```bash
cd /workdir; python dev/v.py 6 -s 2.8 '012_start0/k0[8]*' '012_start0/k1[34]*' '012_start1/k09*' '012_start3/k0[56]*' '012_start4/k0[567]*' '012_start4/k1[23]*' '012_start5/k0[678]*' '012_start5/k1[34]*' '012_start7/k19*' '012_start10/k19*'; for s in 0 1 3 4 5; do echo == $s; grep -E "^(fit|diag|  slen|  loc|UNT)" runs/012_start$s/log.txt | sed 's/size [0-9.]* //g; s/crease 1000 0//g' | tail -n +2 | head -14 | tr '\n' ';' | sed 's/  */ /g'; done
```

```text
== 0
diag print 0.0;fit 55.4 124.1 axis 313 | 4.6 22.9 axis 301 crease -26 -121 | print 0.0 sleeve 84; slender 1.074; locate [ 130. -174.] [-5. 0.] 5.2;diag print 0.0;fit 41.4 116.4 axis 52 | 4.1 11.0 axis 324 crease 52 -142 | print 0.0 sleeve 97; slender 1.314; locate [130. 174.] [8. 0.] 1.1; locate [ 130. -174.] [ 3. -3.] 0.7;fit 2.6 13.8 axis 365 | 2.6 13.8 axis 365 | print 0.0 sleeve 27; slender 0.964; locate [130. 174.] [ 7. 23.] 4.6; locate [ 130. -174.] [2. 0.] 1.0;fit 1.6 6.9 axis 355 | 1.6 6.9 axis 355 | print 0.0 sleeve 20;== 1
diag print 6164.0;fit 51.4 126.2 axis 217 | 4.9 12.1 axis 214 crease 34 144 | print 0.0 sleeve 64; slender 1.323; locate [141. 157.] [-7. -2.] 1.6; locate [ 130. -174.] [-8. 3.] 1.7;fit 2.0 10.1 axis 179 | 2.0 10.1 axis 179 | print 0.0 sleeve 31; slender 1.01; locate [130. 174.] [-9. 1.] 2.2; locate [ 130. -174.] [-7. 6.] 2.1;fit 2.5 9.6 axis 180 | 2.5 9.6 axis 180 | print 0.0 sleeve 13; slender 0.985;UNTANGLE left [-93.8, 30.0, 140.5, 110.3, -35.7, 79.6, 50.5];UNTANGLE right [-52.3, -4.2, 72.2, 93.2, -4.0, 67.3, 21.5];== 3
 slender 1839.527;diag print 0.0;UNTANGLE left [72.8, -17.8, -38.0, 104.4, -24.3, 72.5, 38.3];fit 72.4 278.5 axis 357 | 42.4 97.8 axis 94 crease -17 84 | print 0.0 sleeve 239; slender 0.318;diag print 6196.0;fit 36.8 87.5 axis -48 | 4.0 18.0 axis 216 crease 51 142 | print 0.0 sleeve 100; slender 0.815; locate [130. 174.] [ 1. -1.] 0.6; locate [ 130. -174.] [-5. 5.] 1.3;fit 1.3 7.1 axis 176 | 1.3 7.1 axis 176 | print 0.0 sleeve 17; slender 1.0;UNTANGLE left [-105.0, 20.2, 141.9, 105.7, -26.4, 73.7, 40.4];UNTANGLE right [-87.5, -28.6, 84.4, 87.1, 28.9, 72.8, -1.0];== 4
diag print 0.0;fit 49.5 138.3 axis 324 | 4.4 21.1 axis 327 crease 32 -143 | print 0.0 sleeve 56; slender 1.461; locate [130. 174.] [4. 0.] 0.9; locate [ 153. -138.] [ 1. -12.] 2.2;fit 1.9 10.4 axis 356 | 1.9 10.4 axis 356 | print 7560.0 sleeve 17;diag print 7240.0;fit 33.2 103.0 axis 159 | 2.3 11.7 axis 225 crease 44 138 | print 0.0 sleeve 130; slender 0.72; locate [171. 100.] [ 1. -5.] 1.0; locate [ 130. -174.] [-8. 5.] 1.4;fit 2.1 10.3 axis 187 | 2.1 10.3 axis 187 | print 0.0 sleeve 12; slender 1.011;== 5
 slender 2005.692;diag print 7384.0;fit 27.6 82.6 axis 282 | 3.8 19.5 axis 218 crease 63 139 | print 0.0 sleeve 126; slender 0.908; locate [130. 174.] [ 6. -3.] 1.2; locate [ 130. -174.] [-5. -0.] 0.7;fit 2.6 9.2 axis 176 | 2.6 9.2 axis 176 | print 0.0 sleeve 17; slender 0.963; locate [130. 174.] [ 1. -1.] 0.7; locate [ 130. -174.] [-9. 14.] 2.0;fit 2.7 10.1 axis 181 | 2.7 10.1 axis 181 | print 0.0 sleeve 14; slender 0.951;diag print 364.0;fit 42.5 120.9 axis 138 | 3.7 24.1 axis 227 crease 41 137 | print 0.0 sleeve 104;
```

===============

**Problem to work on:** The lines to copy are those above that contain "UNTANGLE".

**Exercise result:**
diag print 6164.0;fit 51.4 126.2 axis 217 | 4.9 12.1 axis 214 crease 34 144 | print 0.0 sleeve 64; slender 1.323; locate [141. 157.] [-7. -2.] 1.6; locate [ 130. -174.] [-8. 3.] 1.7;fit 2.0 10.1 axis 179 | 2.0 10.1 axis 179 | print 0.0 sleeve 31; slender 1.01; locate [130. 174.] [-9. 1.] 2.2; locate [ 130. -174.] [-7. 6.] 2.1;fit 2.5 9.6 axis 180 | 2.5 9.6 axis 180 | print 0.0 sleeve 13; slender 0.985;UNTANGLE left [-93.8, 30.0, 140.5, 110.3, -35.7, 79.6, 50.5];UNTANGLE right [-52.3, -4.2, 72.2, 93.2, -4.0, 67.3, 21.5];== 3
 slender 1839.527;diag print 0.0;UNTANGLE left [72.8, -17.8, -38.0, 104.4, -24.3, 72.5, 38.3];fit 72.4 278.5 axis 357 | 42.4 97.8 axis 94 crease -17 84 | print 0.0 sleeve 239; slender 0.318;diag print 6196.0;fit 36.8 87.5 axis -48 | 4.0 18.0 axis 216 crease 51 142 | print 0.0 sleeve 100; slender 0.815; locate [130. 174.] [ 1. -1.] 0.6; locate [ 130. -174.] [-5. 5.] 1.3;fit 1.3 7.1 axis 176 | 1.3 7.1 axis 176 | print 0.0 sleeve 17; slender 1.0;UNTANGLE left [-105.0, 20.2, 141.9, 105.7, -26.4, 73.7, 40.4];UNTANGLE right [-87.5, -28.6, 84.4, 87.1, 28.9, 72.8, -1.0];== 4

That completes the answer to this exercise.